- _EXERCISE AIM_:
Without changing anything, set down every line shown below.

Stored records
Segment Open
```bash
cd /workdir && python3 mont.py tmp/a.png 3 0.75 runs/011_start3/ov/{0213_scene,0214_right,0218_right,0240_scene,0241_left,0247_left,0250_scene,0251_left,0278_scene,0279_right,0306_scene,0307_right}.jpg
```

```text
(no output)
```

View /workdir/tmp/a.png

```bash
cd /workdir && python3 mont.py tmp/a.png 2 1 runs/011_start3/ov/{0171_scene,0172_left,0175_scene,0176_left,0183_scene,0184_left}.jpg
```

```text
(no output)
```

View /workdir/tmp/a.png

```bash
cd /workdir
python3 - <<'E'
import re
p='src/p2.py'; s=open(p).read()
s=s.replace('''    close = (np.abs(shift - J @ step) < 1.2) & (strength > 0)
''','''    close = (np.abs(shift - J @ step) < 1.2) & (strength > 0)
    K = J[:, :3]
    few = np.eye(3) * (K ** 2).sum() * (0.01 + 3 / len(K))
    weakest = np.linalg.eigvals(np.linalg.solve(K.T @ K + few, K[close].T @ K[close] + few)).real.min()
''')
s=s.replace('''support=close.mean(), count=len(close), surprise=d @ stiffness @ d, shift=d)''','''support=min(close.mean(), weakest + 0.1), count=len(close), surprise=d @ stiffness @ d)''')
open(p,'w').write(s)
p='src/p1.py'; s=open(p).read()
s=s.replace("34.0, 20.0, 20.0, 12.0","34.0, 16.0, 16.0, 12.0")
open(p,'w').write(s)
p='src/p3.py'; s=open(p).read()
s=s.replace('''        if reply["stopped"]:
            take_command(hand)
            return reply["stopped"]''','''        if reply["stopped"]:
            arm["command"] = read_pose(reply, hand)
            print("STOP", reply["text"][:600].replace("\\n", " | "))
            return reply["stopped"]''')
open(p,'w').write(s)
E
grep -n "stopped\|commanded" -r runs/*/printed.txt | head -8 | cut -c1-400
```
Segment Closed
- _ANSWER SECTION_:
```bash
cd /workdir && python3 mont.py tmp/a.png 3 0.75 runs/011_start3/ov/{0213_scene,0214_right,0218_right,0240_scene,0241_left,0247_left,0250_scene,0251_left,0278_scene,0279_right,0306_scene,0307_right}.jpg
```

```text
(no output)
```

View /workdir/tmp/a.png

```bash
cd /workdir && python3 mont.py tmp/a.png 2 1 runs/011_start3/ov/{0171_scene,0172_left,0175_scene,0176_left,0183_scene,0184_left}.jpg
```

```text
(no output)
```

View /workdir/tmp/a.png

```bash
cd /workdir
python3 - <<'E'
import re
p='src/p2.py'; s=open(p).read()
s=s.replace('''    close = (np.abs(shift - J @ step) < 1.2) & (strength > 0)
''','''    close = (np.abs(shift - J @ step) < 1.2) & (strength > 0)
    K = J[:, :3]
    few = np.eye(3) * (K ** 2).sum() * (0.01 + 3 / len(K))
    weakest = np.linalg.eigvals(np.linalg.solve(K.T @ K + few, K[close].T @ K[close] + few)).real.min()
''')
s=s.replace('''support=close.mean(), count=len(close), surprise=d @ stiffness @ d, shift=d)''','''support=min(close.mean(), weakest + 0.1), count=len(close), surprise=d @ stiffness @ d)''')
open(p,'w').write(s)
p='src/p1.py'; s=open(p).read()
s=s.replace("34.0, 20.0, 20.0, 12.0","34.0, 16.0, 16.0, 12.0")
open(p,'w').write(s)
p='src/p3.py'; s=open(p).read()
s=s.replace('''        if reply["stopped"]:
            take_command(hand)
            return reply["stopped"]''','''        if reply["stopped"]:
            arm["command"] = read_pose(reply, hand)
            print("STOP", reply["text"][:600].replace("\\n", " | "))
            return reply["stopped"]''')
open(p,'w').write(s)
E
grep -n "stopped\|commanded" -r runs/*/printed.txt | head -8 | cut -c1-400
```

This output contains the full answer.